Jenga Anyone?

Jenga might very well be a counselor's best friend.  It's like truth syrum, for sure, because as soon as we start playing, kids tend to tell me what's on their hearts and minds.  But what else can you do with this game? In small group counseling, we use it as a metaphor for life. As the students build the tower, they tell each other all of the good stuff in their lives, the stuff they’re thankful for, the stuff that builds them up.  Then, as they pull a block from the tower, they talk about things that have happened that kind of weaken their tower, like the time their cat ran away, what happened when they made a bad grade, the day they got into a fight with a friend.  As the blocks come out, they're put onto the top of the tower.

As the Jenga tower grows taller, it’s also getting weaker.

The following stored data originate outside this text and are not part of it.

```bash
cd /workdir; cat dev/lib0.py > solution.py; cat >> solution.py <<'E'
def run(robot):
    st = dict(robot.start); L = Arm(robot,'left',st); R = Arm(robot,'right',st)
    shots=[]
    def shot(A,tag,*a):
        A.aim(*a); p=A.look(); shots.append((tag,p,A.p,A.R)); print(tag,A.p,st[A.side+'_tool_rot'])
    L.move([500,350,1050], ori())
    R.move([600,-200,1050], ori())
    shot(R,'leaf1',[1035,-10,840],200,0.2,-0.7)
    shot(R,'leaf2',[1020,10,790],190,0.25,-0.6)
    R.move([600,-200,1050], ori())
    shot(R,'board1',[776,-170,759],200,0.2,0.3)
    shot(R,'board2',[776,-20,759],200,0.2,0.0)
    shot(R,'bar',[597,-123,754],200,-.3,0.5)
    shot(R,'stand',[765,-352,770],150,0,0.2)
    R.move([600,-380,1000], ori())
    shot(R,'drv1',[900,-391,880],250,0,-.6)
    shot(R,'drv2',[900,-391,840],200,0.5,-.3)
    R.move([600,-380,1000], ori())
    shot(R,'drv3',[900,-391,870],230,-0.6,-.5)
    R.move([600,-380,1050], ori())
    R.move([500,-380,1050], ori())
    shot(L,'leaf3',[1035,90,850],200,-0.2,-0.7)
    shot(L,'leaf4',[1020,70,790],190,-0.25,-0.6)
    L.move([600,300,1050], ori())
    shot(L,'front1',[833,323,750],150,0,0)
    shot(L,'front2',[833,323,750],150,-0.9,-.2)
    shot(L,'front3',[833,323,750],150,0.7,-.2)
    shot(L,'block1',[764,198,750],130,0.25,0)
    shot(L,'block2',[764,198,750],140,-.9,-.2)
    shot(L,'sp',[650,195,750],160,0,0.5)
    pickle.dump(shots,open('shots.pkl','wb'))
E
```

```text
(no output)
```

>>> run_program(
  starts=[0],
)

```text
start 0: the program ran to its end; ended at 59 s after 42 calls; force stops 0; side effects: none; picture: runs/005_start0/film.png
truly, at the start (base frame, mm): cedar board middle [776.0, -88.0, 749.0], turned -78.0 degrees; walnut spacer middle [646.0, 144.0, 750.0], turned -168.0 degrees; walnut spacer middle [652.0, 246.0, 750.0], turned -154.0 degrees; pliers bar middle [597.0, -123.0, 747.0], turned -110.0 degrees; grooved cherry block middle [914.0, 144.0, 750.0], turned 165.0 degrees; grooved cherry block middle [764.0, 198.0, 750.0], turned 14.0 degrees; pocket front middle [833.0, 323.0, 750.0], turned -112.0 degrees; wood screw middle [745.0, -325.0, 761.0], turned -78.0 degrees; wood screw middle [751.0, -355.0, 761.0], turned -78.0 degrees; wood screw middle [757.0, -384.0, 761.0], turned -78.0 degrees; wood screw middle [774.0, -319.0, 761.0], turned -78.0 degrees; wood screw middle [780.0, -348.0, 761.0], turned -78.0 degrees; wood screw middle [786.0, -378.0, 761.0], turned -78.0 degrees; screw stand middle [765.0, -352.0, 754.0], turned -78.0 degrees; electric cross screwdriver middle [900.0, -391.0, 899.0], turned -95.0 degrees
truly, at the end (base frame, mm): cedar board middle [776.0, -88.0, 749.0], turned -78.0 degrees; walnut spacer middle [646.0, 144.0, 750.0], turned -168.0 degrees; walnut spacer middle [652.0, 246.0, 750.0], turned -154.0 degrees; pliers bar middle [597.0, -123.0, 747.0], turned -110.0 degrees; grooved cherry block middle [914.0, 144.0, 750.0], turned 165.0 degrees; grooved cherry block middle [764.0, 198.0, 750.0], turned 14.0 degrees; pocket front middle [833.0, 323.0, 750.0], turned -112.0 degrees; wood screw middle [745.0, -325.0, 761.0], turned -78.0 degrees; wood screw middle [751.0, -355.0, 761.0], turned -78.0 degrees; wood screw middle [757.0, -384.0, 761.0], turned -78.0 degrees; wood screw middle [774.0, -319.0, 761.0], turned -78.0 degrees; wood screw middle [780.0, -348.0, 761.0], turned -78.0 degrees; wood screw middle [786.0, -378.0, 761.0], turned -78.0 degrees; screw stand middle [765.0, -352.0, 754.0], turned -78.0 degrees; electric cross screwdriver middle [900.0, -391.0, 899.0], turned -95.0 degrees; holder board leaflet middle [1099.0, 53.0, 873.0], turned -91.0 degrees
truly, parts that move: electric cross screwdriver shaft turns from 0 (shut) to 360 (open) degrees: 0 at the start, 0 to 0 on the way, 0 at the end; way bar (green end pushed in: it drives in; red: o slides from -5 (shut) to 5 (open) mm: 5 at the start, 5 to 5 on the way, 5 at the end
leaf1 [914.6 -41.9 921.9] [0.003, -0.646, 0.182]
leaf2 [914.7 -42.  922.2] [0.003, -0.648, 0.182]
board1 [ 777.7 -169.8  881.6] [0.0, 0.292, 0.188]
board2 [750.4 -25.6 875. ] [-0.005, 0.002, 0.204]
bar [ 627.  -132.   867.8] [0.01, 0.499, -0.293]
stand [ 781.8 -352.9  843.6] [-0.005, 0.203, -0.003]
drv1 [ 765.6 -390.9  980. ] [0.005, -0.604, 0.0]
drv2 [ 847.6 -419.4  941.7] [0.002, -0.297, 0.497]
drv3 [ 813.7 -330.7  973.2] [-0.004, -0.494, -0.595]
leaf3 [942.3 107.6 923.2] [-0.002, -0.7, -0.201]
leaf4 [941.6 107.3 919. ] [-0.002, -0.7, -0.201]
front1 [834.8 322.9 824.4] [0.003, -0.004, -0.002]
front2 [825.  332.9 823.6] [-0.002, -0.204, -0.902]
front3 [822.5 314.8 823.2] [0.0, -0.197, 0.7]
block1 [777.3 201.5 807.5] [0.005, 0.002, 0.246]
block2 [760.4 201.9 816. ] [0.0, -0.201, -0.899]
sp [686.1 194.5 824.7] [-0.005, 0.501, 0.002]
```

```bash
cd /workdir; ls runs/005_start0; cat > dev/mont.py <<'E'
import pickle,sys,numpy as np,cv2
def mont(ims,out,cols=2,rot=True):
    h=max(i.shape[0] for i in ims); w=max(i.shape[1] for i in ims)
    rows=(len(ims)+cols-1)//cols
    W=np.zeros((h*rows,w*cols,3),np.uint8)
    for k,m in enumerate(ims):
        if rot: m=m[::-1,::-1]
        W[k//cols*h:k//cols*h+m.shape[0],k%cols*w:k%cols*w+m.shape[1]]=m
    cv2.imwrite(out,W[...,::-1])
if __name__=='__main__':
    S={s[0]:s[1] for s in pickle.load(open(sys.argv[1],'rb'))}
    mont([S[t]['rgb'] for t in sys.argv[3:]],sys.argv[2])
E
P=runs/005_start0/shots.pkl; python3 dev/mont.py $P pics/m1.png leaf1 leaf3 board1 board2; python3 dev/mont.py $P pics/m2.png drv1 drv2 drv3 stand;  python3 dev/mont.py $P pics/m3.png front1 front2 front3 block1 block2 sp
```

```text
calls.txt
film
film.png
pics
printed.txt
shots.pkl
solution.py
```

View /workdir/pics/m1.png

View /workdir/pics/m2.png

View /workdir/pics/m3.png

The goal is for the students to handle with care as they try to build it up as high as they can before its eventual demise.  It does eventually collapse, so I warn students about that ahead of time, especially those who have trouble managing their feelings when there's a perceived loss involved.  When their tower falls, students pause to reflect about a time that they may have felt like their life was falling apart.  Typically that’s a death or divorce, but it can be anything they want to share  We then build the tower back up as we talk about what it takes to put the pieces back together.  This is the time to share strategies:  deep breathing, exercise, music, talking it out, drawing, reading. 

If you buy the fancy version, known at Totika, you get some color coordinated discussion cards, so that's a fun twist on the original game.  The game really has endless possibilities.  Click here to see how Rachel Lynette from Minds in Bloom uses it as a Getting To Know You activity. If you're on Facebook, click here to see what Pam Dyson at the St. Louis Center for Play Therapy suggests. How do you use Jenga in your counseling or in the classroom?


  1. Hello, BlogFriend:

    I can't remember if I told you before, but on Fridays, we have "social studies" if we earn enough points for kinds words and deeds, compliments, good choices etc. It's actually just board game time where we practice being... social! (But they love when I write "social studies" on the board, and we always say "Wink," because we know what it REALLY means!)

    Two rules: 1) You need to be involved in an activity with two or more people and 2) "You can't say: You can't play." No exclusion allowed.

    It's fun to watch the groups change as the year progresses.

    Jenga is often a choice because it doesn't require math or reading skills like some of the other games. It's a good equalizer.

    Nothing like waking up to a great post from my friend on the Corner. And, Hey! No tissues today!

    Happy day!

    Finding JOY in 6th Grade

  2. Great post!! I love your ideas!

    We also use jenga blocks to explore the 40 Developmental Assets. We put a number on the top of each block. When a child/adult pulls a block, he looks at the corresponding number on the asset list to find the word and definition (free from search-institute.org), and shares something about that asset, for example, creative activities or cultural competence. It might be a story related to the asset, a way that he is experiencing that asset, or a way that people could help to build that asset in children/youth.

  3. Oh, Kim, I LOVE that "social" wink . . . very clever! And Ann, I may try your idea with my staff in an upcoming inservice!!! What a fun way to play with the Assets!

  4. I love Jenga. Saw it at a character ed conference where they used it as a friendship lesson. As they build the tower, the child had to tell a quality of a good friend, or a fun thing they did with a friend. When they started taking out the blocks, they talked about naming a thing a friend did that upset you or made you not want to be their friend; they tied the concept of friends are support and when you lose friendship circles, you become weaker as a person because you don't have people to lean on, to talk to etc.